We were all there; Madonna, Westchester, H.F.T., The One, Mico and Flower, as well as thirty or so other friends from high school. Other kids had the same idea, and the place was basically transformed into a dorm for the night. If the world was going to come to an end, at least I’d be going down with people who knew me best.

I think that was kind of the high point. The next few years are relatively unmemorable. Then just plain bad.

First year out of college, my boyfriend at the time passed out before midnight. I was so pissed I almost broke up with him right then and there.

By the next year we were broken up, and being it was a relatively fresh wound, I spent it hysterical and not nearly intoxicated enough.

Last year, a huge party led to a possible roofies incident, a massive couple’s fight, and several falls on the cold marble floor of a giant church that was rented out for the night. I put myself to bed by 1 am.

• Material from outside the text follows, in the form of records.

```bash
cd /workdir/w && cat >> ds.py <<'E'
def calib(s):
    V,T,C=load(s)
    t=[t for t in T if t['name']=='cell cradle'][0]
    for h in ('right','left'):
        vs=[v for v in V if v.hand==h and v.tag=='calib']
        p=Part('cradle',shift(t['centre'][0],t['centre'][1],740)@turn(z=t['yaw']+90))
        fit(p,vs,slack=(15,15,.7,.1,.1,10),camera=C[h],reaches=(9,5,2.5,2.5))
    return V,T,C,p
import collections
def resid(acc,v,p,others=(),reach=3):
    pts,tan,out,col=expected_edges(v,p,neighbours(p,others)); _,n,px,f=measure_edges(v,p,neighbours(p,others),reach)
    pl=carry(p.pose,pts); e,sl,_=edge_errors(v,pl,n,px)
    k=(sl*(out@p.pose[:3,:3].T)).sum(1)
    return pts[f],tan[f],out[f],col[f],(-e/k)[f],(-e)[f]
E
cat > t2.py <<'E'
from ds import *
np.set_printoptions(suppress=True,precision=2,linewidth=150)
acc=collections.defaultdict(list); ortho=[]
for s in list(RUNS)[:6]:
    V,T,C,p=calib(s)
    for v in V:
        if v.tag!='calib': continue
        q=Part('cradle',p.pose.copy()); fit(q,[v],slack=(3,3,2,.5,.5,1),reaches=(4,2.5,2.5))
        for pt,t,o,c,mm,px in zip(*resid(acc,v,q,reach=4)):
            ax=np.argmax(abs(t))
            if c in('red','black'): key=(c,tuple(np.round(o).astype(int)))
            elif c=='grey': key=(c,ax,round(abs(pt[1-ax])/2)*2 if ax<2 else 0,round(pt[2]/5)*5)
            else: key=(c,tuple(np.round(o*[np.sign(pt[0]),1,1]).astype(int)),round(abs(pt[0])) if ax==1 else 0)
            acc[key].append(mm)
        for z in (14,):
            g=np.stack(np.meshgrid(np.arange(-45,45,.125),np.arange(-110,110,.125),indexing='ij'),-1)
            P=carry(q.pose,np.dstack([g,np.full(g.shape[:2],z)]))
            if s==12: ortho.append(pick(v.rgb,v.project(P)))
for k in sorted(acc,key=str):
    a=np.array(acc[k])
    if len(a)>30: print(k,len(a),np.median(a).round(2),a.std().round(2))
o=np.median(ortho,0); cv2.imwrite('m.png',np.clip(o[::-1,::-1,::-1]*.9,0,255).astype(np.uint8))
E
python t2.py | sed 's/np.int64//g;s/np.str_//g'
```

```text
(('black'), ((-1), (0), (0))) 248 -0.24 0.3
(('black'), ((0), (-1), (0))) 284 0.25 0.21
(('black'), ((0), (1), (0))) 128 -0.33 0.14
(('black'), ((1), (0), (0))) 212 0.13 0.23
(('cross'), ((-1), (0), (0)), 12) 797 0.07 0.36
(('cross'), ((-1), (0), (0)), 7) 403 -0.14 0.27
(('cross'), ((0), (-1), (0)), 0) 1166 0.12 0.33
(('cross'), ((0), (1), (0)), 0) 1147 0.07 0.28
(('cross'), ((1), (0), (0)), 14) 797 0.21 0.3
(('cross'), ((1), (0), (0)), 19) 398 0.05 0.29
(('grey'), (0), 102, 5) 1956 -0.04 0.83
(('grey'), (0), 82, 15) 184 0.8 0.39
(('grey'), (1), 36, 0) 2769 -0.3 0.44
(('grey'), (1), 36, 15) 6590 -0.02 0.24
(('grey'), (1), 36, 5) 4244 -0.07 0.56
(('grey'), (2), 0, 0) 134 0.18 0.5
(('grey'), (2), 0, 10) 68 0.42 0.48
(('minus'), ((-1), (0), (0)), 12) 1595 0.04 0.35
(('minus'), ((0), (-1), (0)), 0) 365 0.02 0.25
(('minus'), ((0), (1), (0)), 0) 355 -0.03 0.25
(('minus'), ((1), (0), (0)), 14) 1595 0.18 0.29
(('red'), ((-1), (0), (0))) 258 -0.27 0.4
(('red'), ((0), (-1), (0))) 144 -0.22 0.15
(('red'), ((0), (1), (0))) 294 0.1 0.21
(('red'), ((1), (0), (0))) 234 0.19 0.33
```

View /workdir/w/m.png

Which brings us to this year. And the inevitable, oh my god, what are we going to do, it’s going to be soooo fun has turned into, seriously, what couch can I park myself on, drink straight from the bottle, and wear my favorite sweatpants?. And it’s not just me having these sentiments. It seems to be pretty much everyone has had one too many NYE let downs and wants to just throw in the towel.
Life Lesson #41: I used to love New Year’s Eve. Because it was impromptu, silly, no unnecessary need to make sure everything turned out awesome. Huge plans weren’t made and massive parties were not orchestrated. It was just people getting together to have a good time, enjoy each other’s company, and maybe pull some pranks on one another.

So this year, I think I’m going to join Liberace at a low key party. No expectations for a brilliant evening or the best night of the year. What I might do, however, is put on a hot pink cone-shaped party hat with glitter all over it and tie Liberace up in a long piece of silver streamer. That just might ensure a successful evening.